- Xi Jinping’s absence at the BRICS summit is unprecedented.
- Speculation about China’s internal political dynamics is ignited.
- Premier Li Qiang will represent Xi at the summit this year.
- Fractures appear within BRICS as countries impose tariffs on China.
- China’s trade policies are straining its relationships with BRICS members.
Xi Jinping’s Unexpected Absence Raises Questions
Chinese President Xi Jinping’s unexpected absence from this week’s BRICS Summit in Brazil has raised eyebrows, marking the first time he has ever missed the gathering of these major emerging economies. The explanation from the Chinese government, citing a ‘scheduling conflict’ coupled with an earlier meeting with Brazilian President Luiz Inácio Lula da Silva, is drawing considerable skepticism among analysts. Premier Li Qiang is set to represent Xi at the summit, hinting at a troubling trend where Xi is increasingly withdrawing from the global stage.
Speculations Surrounding Internal Dynamics in China
Experts are interpreting Xi’s no-show as an indicator of potential turbulence within China itself.
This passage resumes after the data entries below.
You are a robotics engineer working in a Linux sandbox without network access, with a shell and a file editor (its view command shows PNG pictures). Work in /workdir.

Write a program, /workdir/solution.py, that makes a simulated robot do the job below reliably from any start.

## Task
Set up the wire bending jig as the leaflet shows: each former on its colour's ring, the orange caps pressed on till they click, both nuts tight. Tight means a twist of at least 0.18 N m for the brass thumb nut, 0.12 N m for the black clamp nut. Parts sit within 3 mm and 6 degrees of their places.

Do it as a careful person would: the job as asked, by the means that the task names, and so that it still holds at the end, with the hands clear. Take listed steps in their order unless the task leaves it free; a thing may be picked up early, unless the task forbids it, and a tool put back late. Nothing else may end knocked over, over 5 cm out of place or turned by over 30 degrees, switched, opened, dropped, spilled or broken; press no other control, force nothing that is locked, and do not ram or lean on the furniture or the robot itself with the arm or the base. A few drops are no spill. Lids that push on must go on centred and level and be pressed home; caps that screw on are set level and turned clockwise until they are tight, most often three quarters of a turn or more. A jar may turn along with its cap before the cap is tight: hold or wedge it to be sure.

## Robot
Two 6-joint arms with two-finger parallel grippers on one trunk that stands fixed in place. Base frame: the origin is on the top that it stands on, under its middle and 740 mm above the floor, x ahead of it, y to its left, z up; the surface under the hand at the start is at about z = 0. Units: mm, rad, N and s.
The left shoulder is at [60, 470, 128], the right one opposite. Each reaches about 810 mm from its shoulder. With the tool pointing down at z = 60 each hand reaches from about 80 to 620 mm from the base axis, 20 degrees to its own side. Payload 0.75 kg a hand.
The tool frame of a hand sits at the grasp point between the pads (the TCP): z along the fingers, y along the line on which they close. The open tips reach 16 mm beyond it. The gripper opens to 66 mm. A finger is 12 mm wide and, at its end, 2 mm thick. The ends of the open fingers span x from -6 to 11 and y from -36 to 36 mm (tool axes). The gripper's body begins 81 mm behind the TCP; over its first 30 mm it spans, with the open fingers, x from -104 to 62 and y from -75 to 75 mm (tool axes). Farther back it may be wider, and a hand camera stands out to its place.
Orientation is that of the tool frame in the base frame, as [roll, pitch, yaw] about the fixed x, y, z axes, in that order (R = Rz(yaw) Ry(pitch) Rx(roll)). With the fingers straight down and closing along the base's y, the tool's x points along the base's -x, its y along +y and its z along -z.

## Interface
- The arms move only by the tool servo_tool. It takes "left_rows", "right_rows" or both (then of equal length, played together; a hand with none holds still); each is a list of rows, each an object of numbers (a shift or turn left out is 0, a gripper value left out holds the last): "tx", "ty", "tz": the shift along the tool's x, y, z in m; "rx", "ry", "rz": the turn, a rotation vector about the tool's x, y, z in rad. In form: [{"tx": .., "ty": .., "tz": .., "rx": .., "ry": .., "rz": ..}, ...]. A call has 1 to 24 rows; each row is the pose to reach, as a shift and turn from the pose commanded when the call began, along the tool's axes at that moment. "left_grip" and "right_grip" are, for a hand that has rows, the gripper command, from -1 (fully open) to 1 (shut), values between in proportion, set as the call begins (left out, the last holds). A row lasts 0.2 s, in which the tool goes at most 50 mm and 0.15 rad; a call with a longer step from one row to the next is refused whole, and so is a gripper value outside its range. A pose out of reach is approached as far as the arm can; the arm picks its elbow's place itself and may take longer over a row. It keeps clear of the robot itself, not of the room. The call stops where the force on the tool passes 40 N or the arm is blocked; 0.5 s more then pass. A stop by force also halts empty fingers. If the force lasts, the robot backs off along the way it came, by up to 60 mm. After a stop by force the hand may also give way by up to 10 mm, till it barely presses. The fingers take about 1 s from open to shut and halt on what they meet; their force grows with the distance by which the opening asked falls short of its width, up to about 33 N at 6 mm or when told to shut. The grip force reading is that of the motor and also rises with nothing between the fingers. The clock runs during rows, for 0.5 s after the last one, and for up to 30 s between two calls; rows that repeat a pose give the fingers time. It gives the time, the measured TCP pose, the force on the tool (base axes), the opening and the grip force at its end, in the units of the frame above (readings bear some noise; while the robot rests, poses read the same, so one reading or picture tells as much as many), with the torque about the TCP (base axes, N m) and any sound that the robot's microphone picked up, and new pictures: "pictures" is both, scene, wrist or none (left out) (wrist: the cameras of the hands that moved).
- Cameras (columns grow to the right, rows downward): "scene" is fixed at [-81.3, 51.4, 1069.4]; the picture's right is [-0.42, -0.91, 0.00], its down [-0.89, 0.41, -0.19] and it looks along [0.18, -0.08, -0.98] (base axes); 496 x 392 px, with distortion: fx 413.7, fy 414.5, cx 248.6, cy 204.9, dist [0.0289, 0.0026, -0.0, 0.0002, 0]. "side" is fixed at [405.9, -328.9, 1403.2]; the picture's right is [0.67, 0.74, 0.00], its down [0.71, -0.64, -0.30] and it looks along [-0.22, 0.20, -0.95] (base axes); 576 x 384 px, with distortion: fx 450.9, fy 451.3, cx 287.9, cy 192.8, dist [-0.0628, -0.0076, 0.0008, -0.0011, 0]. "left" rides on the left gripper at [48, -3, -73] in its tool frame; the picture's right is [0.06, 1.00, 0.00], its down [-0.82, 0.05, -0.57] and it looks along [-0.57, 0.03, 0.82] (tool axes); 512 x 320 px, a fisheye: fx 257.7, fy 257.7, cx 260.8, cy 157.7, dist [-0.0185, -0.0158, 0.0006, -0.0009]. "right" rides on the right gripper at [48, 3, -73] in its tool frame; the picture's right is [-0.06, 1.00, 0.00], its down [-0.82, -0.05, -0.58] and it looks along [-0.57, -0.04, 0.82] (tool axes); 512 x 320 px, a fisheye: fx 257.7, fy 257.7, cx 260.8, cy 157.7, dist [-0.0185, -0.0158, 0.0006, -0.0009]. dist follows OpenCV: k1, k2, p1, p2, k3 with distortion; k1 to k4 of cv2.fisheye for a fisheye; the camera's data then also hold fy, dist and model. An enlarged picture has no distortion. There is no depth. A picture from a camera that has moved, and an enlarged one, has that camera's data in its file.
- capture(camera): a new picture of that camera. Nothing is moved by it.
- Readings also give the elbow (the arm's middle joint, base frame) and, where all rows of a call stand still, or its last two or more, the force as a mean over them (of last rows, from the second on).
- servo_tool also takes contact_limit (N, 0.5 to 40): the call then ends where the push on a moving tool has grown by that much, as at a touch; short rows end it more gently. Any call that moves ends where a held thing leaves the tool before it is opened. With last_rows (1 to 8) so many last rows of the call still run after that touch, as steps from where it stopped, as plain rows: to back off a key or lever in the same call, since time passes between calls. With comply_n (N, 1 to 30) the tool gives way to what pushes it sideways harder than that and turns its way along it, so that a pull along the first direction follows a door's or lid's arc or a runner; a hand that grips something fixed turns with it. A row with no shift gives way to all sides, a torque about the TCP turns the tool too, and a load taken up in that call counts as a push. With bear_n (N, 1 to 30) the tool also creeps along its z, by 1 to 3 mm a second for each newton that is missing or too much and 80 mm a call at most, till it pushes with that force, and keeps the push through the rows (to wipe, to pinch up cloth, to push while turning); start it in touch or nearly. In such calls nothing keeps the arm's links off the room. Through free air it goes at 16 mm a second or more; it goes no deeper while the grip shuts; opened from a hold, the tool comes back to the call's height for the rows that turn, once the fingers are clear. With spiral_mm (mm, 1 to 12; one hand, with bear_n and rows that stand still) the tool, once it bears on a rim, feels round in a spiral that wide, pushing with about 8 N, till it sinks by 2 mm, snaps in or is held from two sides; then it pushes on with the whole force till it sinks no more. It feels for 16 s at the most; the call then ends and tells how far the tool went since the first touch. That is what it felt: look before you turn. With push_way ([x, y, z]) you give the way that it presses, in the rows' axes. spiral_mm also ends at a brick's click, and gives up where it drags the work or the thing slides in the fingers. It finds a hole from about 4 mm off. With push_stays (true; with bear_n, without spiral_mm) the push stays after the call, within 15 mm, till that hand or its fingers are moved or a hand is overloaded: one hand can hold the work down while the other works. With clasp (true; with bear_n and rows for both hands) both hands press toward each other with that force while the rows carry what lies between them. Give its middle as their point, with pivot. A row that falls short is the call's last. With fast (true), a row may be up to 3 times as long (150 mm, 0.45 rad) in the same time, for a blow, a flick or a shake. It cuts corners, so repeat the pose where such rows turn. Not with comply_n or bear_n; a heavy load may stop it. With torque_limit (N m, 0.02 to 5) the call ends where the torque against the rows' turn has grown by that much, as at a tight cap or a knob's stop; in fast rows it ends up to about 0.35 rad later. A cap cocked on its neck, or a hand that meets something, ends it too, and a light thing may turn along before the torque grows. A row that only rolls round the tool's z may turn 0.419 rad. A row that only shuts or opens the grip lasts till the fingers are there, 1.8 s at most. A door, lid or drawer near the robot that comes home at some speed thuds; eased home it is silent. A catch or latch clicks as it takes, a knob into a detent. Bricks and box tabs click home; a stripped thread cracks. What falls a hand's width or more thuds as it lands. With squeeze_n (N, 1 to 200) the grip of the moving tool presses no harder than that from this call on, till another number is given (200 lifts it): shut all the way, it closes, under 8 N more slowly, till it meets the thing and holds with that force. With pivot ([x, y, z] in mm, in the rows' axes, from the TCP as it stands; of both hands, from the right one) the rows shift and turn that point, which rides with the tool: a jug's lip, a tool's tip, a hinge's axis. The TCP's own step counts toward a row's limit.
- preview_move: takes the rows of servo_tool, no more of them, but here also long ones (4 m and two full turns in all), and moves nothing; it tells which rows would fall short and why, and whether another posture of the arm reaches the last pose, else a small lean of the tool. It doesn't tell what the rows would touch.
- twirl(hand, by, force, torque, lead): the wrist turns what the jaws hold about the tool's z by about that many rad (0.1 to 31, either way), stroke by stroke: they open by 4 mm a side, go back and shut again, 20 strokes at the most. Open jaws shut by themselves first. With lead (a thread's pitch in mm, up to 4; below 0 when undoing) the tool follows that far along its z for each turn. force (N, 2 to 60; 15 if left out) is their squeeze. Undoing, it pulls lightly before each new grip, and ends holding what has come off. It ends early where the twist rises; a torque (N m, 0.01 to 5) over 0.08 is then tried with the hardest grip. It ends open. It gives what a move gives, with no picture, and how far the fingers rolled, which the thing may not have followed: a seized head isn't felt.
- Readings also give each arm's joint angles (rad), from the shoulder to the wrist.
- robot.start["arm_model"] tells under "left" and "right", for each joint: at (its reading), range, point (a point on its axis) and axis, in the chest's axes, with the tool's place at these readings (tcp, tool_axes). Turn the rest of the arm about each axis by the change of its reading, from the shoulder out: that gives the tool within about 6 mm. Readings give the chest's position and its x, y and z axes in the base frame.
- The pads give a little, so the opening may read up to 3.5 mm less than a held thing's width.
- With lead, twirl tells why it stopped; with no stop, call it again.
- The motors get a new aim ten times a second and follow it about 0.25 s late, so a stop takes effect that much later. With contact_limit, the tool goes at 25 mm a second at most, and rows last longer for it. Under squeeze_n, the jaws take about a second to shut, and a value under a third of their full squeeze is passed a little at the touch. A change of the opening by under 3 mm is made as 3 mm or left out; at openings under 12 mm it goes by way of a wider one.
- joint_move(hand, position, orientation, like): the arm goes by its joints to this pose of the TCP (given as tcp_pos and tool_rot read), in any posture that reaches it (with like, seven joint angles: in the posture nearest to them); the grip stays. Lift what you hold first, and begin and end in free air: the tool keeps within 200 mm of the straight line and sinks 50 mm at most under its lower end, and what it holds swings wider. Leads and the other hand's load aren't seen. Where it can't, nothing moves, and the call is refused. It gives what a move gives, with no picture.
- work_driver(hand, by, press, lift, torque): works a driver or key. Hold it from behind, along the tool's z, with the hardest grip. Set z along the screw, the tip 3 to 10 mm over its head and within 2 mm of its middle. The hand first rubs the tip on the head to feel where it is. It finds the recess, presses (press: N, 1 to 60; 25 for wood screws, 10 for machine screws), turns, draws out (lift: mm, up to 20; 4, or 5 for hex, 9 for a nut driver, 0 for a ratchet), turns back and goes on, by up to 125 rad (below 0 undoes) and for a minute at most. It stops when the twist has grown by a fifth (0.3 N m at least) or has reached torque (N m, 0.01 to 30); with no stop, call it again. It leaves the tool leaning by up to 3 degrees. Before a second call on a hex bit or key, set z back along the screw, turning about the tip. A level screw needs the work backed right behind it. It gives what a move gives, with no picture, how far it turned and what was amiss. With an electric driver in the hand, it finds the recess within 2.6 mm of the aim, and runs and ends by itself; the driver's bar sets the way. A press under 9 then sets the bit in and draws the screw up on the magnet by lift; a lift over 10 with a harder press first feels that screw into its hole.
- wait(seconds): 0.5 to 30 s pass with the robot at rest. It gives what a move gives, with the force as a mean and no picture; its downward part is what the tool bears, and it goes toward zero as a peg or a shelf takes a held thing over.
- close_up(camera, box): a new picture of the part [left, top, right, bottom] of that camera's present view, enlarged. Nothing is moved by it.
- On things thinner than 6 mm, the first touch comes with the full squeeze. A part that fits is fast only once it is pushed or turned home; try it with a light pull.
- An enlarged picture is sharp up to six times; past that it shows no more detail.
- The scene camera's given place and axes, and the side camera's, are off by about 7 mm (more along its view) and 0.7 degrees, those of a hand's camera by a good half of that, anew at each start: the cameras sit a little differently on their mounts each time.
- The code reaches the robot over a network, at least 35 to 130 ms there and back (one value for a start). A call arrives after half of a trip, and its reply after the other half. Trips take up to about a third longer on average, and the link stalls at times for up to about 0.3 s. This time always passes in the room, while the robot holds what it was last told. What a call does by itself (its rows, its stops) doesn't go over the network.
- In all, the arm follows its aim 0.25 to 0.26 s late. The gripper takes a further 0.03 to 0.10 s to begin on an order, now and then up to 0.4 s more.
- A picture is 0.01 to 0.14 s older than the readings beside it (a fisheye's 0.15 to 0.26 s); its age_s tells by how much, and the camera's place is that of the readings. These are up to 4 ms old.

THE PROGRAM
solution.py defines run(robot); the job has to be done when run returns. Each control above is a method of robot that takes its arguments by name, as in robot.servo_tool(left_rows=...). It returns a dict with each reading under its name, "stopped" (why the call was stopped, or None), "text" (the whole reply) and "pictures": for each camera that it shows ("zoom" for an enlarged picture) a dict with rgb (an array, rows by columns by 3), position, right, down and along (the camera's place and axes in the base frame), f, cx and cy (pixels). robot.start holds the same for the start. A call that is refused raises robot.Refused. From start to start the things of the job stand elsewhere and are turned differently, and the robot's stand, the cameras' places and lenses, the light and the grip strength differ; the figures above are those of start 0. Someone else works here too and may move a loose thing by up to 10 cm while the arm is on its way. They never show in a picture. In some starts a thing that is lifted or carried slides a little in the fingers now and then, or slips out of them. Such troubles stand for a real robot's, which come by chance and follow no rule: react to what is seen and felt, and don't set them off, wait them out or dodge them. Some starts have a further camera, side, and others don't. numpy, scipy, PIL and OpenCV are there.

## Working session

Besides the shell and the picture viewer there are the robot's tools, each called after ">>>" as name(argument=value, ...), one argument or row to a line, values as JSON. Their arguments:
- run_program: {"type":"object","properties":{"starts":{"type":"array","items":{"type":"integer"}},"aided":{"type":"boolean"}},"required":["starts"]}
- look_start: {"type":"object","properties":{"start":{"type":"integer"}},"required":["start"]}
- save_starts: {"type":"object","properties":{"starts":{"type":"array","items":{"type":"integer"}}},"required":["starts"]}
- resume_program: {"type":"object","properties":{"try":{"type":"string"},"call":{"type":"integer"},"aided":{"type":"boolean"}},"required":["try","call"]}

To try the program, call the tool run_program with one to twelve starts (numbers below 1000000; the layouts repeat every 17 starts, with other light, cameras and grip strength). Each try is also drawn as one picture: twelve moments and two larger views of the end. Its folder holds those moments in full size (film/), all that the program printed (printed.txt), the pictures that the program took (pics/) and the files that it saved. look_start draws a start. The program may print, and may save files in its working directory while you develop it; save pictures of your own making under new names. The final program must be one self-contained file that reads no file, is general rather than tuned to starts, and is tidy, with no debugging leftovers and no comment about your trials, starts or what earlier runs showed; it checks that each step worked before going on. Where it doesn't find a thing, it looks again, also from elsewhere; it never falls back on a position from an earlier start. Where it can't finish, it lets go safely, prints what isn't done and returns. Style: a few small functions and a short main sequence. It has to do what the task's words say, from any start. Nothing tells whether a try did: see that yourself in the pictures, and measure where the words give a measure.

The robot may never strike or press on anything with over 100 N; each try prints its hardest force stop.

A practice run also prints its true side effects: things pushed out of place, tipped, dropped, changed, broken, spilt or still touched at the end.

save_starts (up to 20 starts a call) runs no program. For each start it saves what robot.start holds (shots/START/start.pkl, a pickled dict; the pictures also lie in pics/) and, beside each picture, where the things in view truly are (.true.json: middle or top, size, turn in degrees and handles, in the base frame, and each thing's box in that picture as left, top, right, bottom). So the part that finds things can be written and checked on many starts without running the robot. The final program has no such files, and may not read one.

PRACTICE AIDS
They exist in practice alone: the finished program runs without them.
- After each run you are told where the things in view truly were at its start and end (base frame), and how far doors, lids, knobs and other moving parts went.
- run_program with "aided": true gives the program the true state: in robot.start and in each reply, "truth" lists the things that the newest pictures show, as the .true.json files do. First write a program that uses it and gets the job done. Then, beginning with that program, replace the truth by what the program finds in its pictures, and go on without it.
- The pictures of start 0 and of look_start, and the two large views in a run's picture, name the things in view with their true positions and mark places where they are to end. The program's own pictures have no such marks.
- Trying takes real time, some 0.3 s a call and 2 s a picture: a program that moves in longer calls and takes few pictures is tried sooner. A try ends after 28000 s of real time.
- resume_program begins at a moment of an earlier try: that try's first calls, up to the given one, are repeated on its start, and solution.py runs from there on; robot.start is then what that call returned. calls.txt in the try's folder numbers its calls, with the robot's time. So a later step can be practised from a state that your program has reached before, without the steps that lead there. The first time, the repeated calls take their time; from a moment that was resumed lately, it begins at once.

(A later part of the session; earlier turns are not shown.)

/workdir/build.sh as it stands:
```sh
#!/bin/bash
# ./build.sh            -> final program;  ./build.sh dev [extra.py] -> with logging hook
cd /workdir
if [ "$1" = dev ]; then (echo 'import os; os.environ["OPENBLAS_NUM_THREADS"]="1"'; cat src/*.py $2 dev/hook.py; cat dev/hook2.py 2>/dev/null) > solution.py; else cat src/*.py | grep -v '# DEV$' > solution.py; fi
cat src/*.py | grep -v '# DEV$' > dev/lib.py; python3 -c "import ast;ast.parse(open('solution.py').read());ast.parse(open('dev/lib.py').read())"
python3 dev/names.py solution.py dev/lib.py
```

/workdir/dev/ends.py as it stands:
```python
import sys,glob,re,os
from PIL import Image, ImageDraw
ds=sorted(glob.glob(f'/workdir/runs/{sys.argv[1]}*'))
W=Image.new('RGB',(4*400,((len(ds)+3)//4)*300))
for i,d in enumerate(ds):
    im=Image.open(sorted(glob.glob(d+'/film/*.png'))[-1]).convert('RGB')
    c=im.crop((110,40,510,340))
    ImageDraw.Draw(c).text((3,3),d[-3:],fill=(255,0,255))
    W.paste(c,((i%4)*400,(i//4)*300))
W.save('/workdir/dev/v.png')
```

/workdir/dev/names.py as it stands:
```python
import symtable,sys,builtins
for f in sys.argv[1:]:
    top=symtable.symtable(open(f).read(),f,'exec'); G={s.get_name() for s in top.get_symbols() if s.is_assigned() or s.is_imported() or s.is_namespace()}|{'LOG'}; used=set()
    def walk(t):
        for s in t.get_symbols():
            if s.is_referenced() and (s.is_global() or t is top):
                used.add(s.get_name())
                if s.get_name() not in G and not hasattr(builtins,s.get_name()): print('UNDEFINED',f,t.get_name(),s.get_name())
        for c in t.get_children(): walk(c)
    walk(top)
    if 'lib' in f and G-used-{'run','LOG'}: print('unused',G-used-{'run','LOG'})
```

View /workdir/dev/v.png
Gordon Chang, a noted U.S.-China relations specialist, argues, “It suggests turbulence at home — there are signs he’s lost control of the military and that civilian rivals are reasserting power.” Similarly, Bryan Burack from the Heritage Foundation points out that this absence signals deeper fractures within BRICS, as nations like Brazil and Indonesia impose tariffs on China, suggesting growing discontent and rifts in the group’s unity.
BRICS Coalition Faces Internal Divisions and Challenges
The BRICS coalition—comprised of Brazil, Russia, India, China, and South Africa—was originally intended as a counterbalance to Western economic dominance. However, some analysts warn that despite the bloc’s impressive scale, which comprises over 60% of global GDP, its internal divisions jeopardize any coherent strategies against Western powers. The varying interests of its member states mean that achieving unity and effectively challenging the U.S. dollar remains an uphill battle. While there’s talk of an alternative BRICS currency, experts caution that these ambitions may not pose a credible threat to the U.S. dollar, suggesting a more fragmented picture than the bloc would like to present.
The absence of Xi Jinping at the BRICS Summit presents a multifaceted dilemma with far-reaching implications. Some view it as a sign of instability within China, while others see it as an expression of confidence in China’s dominant position among the nations of BRICS. The broader picture indicates that while the coalition holds significant potential in reshaping global economic dynamics, its internal contradictions and strategic discrepancies could severely limit any effective challenge to the existing global order.